Баба на миг оторопела. Как это ее, а не свою холопку, гоняет княгиня по таким пустячковым, но недостойным поручениям!?
-Так сейчас велю...- начала было она, намереваясь кликнуть сенных девок, но Ингигерда притопнув ножкой, сказала:
-Хочу из твоих рук! Из других не приму!
Баба едва не плакала от досады, представляя, как она, знатного, богатого роду, сама будет за сбитнем в подклеть ходить. Однако перечить не посмела, поплелась выполнять приказание.
-Устя! - обратилась Ингигерда к служанке, как только баба скрылась за дверью, - Слушай меня! Сердцем чувствую, что-то сокрыто от очей моих! Ты все узнай, никому больше довериться не могу!
-Все узнаю, княгиня, будь спокойна! - спокойствие Усти, свойственное северным натурам, передалось и Ингигерде, -Так косы-то плести, или к мужу пойдешь?
Последняя фраза прозвучала с понимающей усмешкой.
-Пойду! - ответила Ингигерда.
Челядницы, что при дверях княгини, в тесном закутке, несли службу, готовились уже ко сну, решив, что более их уже никто не потревожит.

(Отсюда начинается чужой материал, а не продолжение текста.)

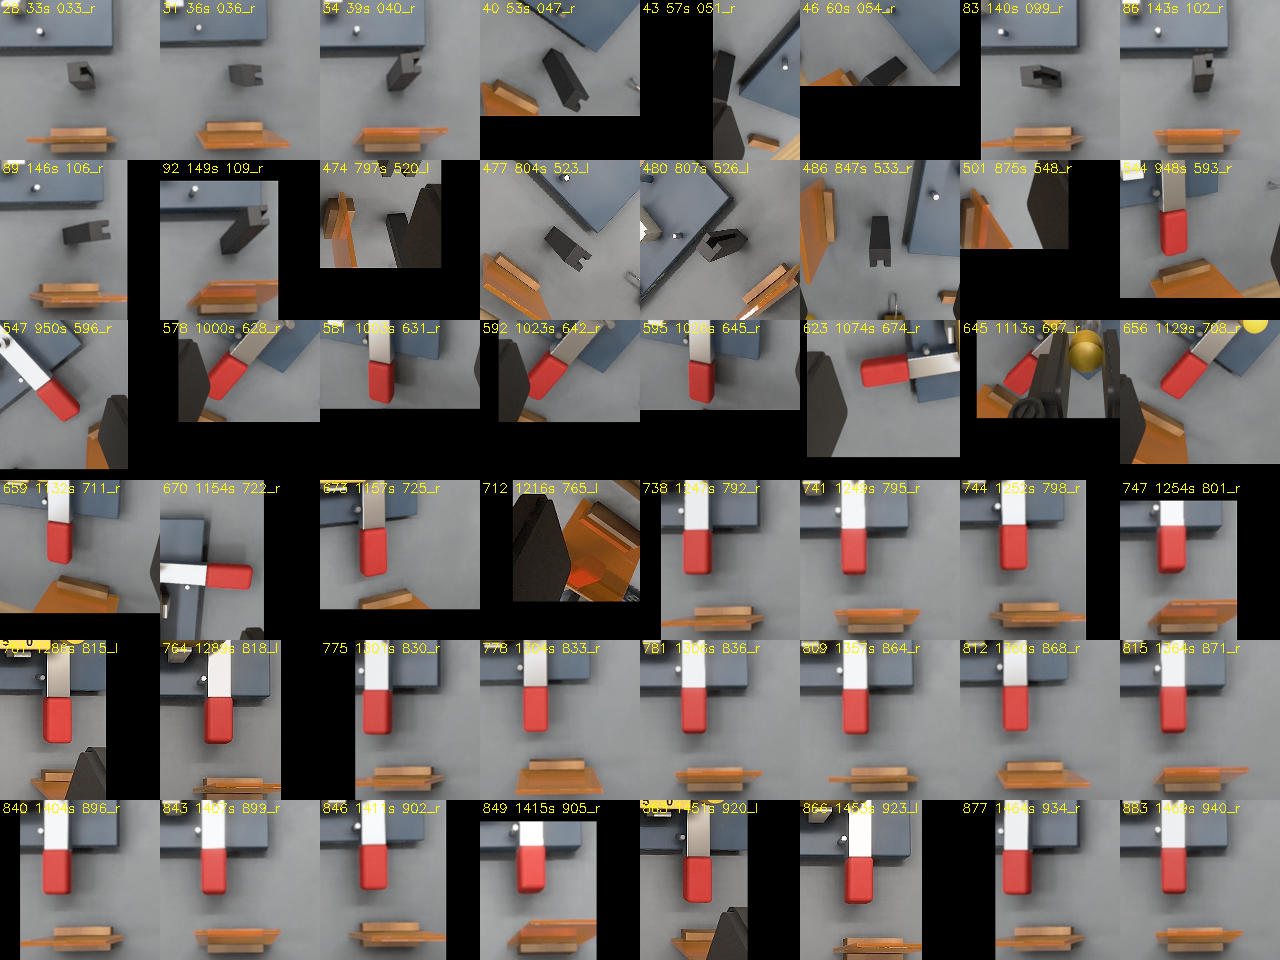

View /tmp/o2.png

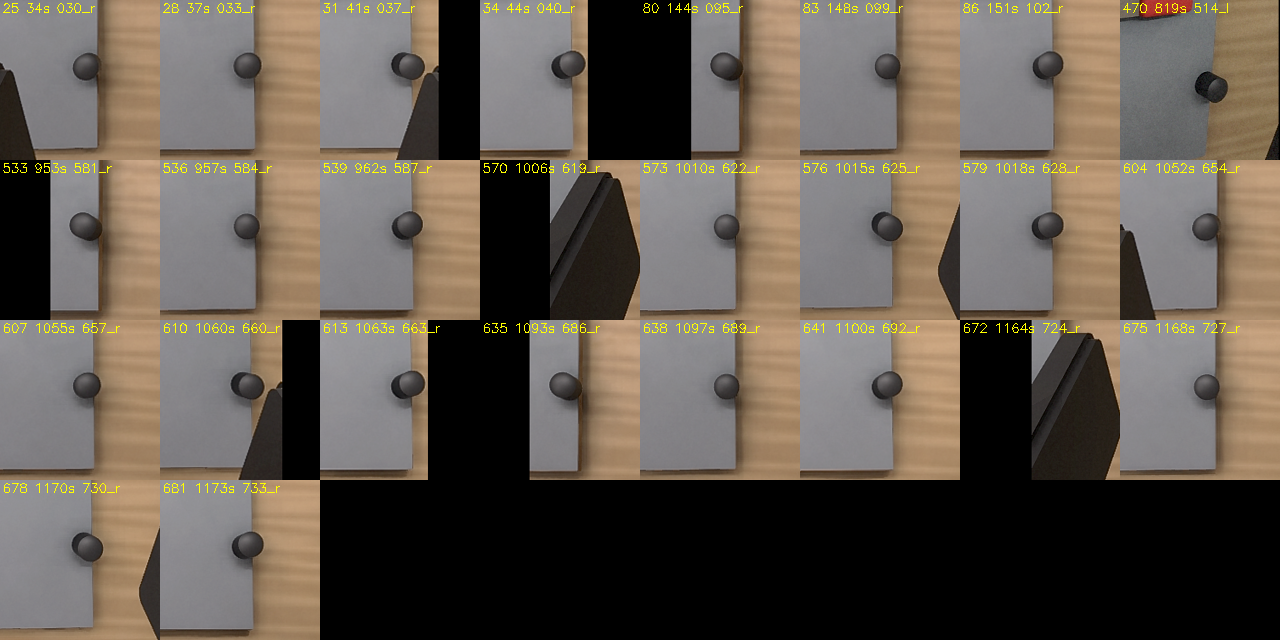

Увидев Ингигерду, вышедшую за порог своей горницы, девушки побросали легкие покрывальцы, которое использовали вместо одеял, вытянулись в струнку, точно дружинники князя Ярослава.
Ингигерда прошла мимо них молча, почти не обращая внимания. У следующей двери почти столкнулась с бабой, посланной за питьем, прошла мимо.
-Княгиня, куда ж ты?, А сбитень? - рассеяно пропищала она в спину Ингигерде, потом сунула жбан в руки одной из девок и поспешила за госпожой следом.
Так и пришли втроем к почивальне князя. Впереди Ингигерда, за ней Устя и баба, как потом выяснялось, носившая имя крестильное имя Матрона.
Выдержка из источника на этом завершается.